Books
Foundations
Gifts & Giving
NonProfits
Public Commons
Social Ventures
Online
Home » Uncategorized

Will the Real Planned Giving Stand Up?

By Tom Watson on July 23, 2008No Comment

Will the Real Planned Giving Stand Up? by Jonathan Gudema

When I joined the planned giving world in the early 1990s, life income vehicles (CRUTs, CRATs, CGAs, etc.) were our primary focus.  And, while at times I oversaw a large bequest program in addition to my primary responsibility of closing life income gifts, it would never have dawned on me that bequests were something that planned giving officers focused on (except maybe when they couldn’t close the live gift).

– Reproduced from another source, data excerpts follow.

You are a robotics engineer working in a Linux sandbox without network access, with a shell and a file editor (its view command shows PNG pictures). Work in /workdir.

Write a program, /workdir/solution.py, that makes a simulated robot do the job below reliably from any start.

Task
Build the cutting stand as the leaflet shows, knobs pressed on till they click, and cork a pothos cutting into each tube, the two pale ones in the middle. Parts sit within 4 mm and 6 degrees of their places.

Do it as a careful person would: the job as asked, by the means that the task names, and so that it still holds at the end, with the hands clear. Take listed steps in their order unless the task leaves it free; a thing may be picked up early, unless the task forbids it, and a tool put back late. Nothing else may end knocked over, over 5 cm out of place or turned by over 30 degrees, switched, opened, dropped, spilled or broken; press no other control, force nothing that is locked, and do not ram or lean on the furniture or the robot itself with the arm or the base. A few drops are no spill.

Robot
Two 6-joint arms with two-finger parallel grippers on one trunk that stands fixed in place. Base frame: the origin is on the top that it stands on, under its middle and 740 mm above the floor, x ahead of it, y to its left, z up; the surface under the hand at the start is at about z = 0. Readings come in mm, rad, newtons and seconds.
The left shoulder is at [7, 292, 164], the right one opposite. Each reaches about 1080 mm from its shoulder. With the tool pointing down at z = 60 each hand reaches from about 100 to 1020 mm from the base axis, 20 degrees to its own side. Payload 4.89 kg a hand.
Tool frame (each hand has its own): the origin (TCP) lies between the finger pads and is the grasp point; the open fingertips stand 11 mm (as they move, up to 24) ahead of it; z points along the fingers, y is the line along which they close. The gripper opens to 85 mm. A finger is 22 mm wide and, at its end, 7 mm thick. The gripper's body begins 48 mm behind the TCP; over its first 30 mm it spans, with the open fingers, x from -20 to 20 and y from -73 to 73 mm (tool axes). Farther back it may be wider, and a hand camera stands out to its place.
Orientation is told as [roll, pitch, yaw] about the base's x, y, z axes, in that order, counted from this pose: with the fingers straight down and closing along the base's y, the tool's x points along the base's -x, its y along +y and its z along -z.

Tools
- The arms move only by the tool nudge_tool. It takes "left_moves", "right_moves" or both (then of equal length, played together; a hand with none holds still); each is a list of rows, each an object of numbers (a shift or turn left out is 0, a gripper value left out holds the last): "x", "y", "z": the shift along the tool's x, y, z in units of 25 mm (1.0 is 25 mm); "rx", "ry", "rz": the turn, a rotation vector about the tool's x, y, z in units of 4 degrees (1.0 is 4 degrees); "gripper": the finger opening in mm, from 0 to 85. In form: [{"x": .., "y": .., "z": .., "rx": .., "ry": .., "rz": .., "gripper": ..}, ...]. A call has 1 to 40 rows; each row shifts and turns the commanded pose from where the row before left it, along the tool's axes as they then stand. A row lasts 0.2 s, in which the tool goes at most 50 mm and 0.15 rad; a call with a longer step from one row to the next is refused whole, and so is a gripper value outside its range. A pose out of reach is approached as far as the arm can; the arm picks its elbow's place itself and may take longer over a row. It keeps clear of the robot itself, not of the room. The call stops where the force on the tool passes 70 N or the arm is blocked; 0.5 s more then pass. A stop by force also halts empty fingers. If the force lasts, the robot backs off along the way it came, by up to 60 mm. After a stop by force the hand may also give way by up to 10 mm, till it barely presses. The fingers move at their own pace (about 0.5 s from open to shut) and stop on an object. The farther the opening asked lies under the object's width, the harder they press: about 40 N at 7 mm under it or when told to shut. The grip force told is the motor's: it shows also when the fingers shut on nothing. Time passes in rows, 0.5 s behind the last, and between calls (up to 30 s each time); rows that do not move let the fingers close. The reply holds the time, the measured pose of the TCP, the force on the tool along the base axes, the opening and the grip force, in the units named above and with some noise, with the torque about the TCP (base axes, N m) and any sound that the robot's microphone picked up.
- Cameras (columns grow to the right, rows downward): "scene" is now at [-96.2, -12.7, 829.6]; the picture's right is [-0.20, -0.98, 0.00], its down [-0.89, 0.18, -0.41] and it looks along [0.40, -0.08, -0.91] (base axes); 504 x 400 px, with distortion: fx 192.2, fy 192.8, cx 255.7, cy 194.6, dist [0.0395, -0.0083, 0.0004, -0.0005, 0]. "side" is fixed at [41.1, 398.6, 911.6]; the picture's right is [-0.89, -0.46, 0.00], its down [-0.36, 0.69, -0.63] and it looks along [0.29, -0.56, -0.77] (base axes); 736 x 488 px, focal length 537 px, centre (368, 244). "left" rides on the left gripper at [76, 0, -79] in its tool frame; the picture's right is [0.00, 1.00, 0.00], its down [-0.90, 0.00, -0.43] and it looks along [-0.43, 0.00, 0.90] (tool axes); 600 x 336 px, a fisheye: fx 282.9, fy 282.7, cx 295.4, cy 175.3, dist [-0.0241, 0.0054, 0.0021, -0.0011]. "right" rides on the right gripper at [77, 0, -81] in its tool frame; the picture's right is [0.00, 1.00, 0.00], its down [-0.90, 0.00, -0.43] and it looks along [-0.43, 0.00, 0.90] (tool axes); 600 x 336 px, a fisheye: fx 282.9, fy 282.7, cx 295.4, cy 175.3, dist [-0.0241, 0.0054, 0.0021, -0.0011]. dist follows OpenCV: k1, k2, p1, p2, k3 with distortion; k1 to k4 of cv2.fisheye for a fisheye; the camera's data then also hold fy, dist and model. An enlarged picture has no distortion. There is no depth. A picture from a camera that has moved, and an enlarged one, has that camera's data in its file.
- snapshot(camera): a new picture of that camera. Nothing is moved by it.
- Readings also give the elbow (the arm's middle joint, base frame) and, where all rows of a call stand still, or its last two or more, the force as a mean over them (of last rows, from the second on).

Then, a consultant came to audit our seemingly successful program.  We were closing upwards of $4,000,000 a year in life income gifts and another $4,000,000 or more in bequest dollars.  I was shocked when the consultant reported back that we were not performing particularly well, since we were top heavy in life income gifts.  Our consultant said that a healthy planned giving program sees 80% of its planned giving revenue come in from bequests. 

This angered me.  We were working hard to close large, irrevocable planned gifts and doing a pretty good job at it.  And now a consultant had given the Vice President of Development the idea that our planned giving program was overly focused on the wrong type of gifts. 

Fast forward many years.  The stock market is no longer soaring, estate taxes are not as much of a concern, and older people are feeling less secure about their financial futures.  Except for a small percentage of organizations in this country, the market for life income planned gifts has dried up.  Many organizations that have established programs are telling me that they are lucky to close more than ten life income planned gifts a year.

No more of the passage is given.